Lula enfrenta um desafio que poderia ser tema de um épico
político: governar um país dividido, em que alianças frágeis e interesses
conflitantes tornam cada decisão um ato de coragem
Se a política brasileira fosse uma novela, estaríamos em um
daqueles episódios de reviravolta — o tipo em que os personagens enfrentam
dilemas impossíveis, mas, ainda assim, deixam os espectadores ansiosos pelo
próximo capítulo. Só que, ao contrário da ficção, aqui não há roteirista. O
Brasil está no centro de uma trama que envolve governabilidade, reformas e um
povo que, apesar de tudo, ainda acredita em mudanças.
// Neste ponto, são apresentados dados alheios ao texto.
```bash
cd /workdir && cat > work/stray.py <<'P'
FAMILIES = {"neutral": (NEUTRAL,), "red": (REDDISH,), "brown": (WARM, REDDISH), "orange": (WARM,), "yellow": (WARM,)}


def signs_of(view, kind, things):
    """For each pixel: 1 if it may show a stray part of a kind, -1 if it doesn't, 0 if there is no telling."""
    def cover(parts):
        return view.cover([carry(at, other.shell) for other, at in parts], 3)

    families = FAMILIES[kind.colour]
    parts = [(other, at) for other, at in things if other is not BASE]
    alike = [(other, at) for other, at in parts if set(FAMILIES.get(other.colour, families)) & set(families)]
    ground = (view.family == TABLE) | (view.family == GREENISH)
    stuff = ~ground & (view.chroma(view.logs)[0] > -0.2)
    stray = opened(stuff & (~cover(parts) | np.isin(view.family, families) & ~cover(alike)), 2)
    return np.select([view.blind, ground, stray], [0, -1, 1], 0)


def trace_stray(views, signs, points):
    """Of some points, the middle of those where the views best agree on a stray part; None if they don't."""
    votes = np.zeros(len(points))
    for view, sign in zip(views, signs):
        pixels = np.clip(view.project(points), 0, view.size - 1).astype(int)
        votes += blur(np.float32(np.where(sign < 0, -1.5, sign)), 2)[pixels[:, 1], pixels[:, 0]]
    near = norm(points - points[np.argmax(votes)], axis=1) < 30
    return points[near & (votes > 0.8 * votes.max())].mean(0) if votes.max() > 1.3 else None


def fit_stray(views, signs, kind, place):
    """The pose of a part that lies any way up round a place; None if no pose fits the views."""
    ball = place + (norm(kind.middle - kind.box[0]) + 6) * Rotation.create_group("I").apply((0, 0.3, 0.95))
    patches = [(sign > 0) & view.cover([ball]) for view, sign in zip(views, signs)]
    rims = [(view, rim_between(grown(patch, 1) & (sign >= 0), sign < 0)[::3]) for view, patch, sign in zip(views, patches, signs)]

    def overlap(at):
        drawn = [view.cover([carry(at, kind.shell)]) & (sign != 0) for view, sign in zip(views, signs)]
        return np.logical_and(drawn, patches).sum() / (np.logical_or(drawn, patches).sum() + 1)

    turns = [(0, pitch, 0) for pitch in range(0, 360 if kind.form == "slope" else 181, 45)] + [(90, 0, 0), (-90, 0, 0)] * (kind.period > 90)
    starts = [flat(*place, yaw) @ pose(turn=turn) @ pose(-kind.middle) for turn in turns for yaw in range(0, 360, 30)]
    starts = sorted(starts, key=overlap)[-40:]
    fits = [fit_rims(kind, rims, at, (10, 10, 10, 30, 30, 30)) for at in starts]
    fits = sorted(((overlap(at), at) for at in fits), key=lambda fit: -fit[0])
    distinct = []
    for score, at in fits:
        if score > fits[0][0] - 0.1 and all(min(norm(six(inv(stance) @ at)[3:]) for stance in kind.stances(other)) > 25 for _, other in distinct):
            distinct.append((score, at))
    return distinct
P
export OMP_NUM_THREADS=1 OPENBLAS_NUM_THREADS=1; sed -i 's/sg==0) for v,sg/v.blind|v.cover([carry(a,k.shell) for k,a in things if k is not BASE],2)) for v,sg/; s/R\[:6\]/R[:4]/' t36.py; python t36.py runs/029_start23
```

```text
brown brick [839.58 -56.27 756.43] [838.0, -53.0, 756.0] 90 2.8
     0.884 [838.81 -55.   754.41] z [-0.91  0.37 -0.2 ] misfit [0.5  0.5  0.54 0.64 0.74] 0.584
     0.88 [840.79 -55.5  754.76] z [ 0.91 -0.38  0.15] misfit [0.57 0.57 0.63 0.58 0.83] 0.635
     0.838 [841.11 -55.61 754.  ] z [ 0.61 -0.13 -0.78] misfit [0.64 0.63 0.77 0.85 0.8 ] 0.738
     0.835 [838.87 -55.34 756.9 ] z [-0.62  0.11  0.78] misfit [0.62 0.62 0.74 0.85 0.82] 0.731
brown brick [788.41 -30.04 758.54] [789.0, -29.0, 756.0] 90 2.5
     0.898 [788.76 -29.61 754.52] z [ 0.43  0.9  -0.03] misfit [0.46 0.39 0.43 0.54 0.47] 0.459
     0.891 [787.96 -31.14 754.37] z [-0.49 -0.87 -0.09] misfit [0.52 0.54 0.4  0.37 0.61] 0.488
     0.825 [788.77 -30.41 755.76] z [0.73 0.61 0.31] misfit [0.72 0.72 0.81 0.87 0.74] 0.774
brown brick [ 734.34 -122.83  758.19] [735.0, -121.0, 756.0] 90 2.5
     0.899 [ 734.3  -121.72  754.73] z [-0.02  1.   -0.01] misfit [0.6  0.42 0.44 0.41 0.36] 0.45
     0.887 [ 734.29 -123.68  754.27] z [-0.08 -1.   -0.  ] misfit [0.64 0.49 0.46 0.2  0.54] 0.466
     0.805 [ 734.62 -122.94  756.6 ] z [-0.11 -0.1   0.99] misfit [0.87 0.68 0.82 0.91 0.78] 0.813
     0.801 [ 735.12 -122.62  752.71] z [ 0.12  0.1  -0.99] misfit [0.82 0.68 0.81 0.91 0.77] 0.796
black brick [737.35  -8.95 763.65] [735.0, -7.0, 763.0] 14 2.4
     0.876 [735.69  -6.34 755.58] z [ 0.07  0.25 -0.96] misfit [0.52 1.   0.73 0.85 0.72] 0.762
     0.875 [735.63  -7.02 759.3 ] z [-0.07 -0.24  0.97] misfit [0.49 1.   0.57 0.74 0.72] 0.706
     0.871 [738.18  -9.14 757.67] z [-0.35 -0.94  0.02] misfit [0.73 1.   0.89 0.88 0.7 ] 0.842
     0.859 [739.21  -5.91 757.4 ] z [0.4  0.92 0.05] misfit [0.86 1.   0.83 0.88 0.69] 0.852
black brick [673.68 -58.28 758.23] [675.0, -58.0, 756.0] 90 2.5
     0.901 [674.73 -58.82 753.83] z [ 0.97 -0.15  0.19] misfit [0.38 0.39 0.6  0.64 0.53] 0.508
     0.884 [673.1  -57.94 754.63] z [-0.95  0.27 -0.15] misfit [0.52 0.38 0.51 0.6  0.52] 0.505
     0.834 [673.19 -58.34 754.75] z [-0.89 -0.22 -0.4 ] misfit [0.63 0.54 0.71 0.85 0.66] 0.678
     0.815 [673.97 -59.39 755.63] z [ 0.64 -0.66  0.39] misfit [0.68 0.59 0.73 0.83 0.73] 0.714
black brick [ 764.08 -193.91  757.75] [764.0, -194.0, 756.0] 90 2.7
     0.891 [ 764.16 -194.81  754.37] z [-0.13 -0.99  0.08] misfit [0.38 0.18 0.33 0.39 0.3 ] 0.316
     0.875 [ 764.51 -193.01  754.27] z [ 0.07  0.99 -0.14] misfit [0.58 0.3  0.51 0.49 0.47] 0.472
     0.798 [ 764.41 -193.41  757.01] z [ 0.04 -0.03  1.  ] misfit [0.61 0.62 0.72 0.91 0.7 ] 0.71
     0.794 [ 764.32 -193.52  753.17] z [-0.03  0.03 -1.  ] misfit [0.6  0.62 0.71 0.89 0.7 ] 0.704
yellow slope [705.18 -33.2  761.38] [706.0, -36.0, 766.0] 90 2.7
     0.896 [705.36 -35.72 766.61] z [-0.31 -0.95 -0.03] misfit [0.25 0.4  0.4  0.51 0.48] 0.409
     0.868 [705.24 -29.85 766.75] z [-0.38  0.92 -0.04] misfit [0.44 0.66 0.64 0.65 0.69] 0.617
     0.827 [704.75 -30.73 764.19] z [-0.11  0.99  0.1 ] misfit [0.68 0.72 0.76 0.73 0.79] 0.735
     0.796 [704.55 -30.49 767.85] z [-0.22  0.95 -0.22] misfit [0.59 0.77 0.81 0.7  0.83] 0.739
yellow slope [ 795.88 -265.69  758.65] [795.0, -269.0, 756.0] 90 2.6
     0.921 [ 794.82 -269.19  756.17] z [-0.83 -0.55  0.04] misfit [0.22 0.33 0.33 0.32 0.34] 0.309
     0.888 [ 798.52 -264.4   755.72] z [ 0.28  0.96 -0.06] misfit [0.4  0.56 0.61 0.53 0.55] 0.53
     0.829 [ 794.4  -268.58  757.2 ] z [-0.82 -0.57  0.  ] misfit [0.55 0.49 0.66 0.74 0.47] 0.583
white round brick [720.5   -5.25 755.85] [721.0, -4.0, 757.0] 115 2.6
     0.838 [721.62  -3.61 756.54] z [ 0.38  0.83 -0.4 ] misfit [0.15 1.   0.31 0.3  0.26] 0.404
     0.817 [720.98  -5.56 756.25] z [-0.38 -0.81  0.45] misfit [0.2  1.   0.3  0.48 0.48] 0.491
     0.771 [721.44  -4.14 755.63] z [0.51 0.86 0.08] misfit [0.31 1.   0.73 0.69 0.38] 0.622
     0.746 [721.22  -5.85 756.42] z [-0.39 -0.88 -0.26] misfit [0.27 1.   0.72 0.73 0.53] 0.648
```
Parece simples? Não é. A política brasileira tem o dom de
transformar cada avanço em um campo de batalha. Como pensa Steven Levitsky,
autor de Como as democracias morrem, a democracia morre na sombra da
polarização. E o Brasil, como muitos países, atravessa um momento em que as
disputas vão além do campo ideológico. Elas se tornam pessoais, agressivas e
paralisantes, transformando verdades em trincheiras e desacordos em conflitos
permanentes.
O presidente Lula, em seu terceiro mandato,
enfrenta um desafio que poderia ser tema de um épico político: governar um país
dividido, em que alianças frágeis e interesses conflitantes tornam cada decisão
um ato de coragem. Como destacou o Banco Mundial em relatório recente, as
reformas estruturais são necessárias, mas difíceis.
É nesse contexto que entram as reformas administrativa e
tributária, junto com ajustes fiscais que buscam equilibrar as contas públicas.
O problema? Cada uma delas é um jogo de alto risco. Para atender ao mercado e
ao Centrão, o governo pode desagradar sua base progressista. E, para agradar
sua base, pode perder a confiança de investidores e aliados estratégicos.
Ainda assim, o governo precisa avançar. Sem reformas, a
máquina pública continuará emperrada, os juros continuarão altos e o custo de
vida seguirá sufocando a população. A inflação não é só um número, é o prato
vazio na mesa do brasileiro. Essa frase, que carrega a realidade de milhões,
traduz como decisões políticas afetam diretamente a vida cotidiana. Não há
espaço para erros ou promessas vazias.
Enquanto o governo tenta equilibrar interesses, o Brasil
segue aguardando respostas. É aqui que surge a verdadeira questão: a mudança de
que o país precisa não virá apenas de Brasília. Virá da capacidade de conectar
políticas públicas à realidade das pessoas. Virá de cidadãos que enxergam a
própria responsabilidade no processo político.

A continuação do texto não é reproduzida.